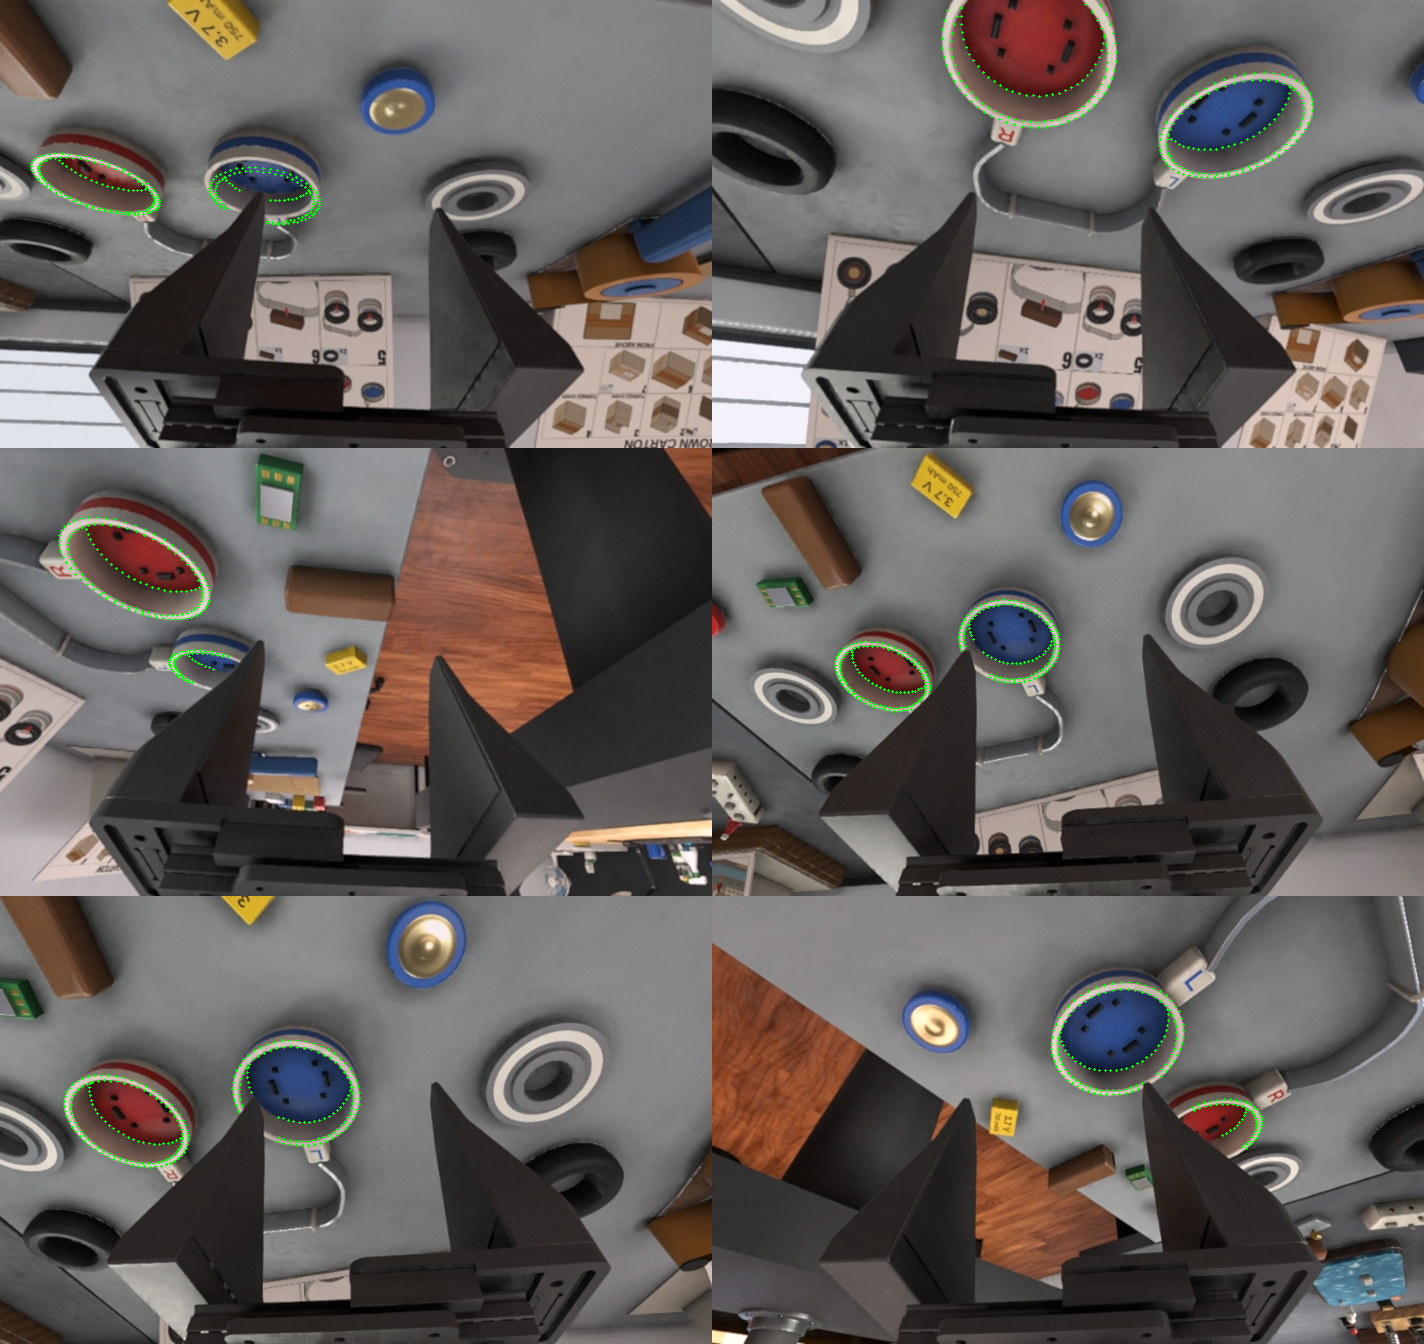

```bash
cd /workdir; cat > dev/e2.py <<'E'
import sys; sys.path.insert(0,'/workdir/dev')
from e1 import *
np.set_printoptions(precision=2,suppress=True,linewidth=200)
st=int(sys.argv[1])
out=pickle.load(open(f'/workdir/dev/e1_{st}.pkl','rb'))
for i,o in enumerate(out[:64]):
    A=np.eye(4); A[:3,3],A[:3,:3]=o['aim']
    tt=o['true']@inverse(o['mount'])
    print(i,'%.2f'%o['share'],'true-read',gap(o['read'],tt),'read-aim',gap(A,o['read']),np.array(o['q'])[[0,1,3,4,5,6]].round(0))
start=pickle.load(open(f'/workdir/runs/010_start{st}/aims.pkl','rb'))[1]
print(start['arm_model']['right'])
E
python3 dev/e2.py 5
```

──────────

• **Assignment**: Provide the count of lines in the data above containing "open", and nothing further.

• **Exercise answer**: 2